Government has ‘seriously misjudged’ mandatory vaccines with care services ‘dangerously compromised’

Unmet need is “paralysing” health and social care services and the requirement for frontline staff to be vaccinated against coronavirus must be abandoned, a social care boss has warned.

The Homecare Association said “further serious harm” is likely to come to older and disabled people and their families if between 15 and 20% of home care staff cannot work because they are unvaccinated.

It said the Government has “seriously misjudged” the balance between the mitigated risk of infection and the risk of people going without vital care.

And it is concerned that the safety and wellbeing of older and disabled people will be “dangerously compromised”.

It is calling for the Government to withdraw the regulations now – before employers start serving notice on unvaccinated employees.

Chief executive Dr Jane Townson (pictured) said: “All along, we have strongly supported vaccination against Covid-19, as there is clear evidence it helps to save lives.

“At the same time, we have consistently argued that persuasion would likely be more successful than compulsion in achieving high vaccine uptake, especially among those with genuine fears.

“And we have repeatedly stressed the need to balance the mitigated risk of infection with the risk of older and disabled people going without vital care at home.

“In pressing ahead with regulations requiring vaccination as a condition of deployment in CQC-regulated wider care settings, including homecare, we believe the Government has seriously misjudged this balance of risk.”

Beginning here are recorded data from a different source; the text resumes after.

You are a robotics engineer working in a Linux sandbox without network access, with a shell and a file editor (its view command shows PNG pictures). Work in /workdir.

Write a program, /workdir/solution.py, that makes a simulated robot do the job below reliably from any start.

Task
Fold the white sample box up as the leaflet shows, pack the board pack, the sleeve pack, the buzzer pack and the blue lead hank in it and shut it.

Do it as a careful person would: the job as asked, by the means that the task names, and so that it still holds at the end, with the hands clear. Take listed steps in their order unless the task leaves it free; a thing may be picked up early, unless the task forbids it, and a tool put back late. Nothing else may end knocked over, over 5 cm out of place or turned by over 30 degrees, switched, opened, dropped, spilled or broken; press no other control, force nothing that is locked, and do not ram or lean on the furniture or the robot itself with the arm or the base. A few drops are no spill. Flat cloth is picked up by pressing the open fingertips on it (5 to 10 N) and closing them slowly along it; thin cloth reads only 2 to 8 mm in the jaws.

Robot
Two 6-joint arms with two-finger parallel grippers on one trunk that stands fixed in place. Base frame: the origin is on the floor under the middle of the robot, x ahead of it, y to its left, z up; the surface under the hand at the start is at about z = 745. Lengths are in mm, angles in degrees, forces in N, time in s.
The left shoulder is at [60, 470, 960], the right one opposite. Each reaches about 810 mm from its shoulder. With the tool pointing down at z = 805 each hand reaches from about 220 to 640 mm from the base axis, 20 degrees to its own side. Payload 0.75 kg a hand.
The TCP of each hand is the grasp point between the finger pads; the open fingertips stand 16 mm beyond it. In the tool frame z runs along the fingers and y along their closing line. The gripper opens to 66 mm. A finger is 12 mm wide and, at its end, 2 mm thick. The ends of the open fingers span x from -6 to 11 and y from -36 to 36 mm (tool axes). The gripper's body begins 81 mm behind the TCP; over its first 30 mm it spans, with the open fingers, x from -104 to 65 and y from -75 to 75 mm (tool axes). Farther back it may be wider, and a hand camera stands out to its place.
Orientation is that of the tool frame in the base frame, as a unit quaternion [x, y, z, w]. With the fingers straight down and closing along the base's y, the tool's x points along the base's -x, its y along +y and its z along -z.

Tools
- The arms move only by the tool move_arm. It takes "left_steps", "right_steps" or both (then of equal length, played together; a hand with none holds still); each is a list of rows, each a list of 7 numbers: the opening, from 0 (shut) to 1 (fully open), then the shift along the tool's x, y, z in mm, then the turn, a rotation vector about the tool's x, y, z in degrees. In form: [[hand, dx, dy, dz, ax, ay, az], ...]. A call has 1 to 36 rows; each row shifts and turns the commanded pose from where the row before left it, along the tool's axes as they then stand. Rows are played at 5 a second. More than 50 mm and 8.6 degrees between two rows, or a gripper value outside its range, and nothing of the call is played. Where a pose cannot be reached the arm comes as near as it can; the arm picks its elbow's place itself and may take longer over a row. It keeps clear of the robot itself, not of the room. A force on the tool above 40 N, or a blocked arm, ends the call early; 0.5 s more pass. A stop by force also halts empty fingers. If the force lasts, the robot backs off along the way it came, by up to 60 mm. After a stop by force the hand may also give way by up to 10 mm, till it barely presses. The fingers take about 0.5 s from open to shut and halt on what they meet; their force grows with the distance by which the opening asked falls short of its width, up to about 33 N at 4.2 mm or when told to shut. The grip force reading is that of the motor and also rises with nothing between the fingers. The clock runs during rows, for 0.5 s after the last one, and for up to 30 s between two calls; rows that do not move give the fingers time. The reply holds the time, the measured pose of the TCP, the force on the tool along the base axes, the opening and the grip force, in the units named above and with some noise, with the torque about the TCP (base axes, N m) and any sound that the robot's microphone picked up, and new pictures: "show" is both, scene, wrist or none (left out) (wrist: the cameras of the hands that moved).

Two vaccine doses for care home staff in England have been mandatory as a condition of deployment since November.

The new policy affects frontline NHS and wider social care staff working in regulated settings in England.

The deadline for these workers to have their first vaccine doses is February 3, and they must be double jabbed before the policy kicks in on April 1.

But there have been calls for the policy to be delayed, amid fears that it could force thousands of frontline workers to leave their roles at a time when patient demand is high.

On Monday afternoon MPs will debate a petition, which has received more than 217,000 signatures, calling for it to made illegal for any employer to mandate vaccination for its employees.

Latest figures from NHS England, covering up to January 16, suggest that 13.1% of domiciliary care staff in registered settings (more than 53,000 staff) and 5% of NHS staff (more than 80,000) staff have not had their first dose.

Some 18.9% (77,080 staff) have not been recorded as having received their second dose.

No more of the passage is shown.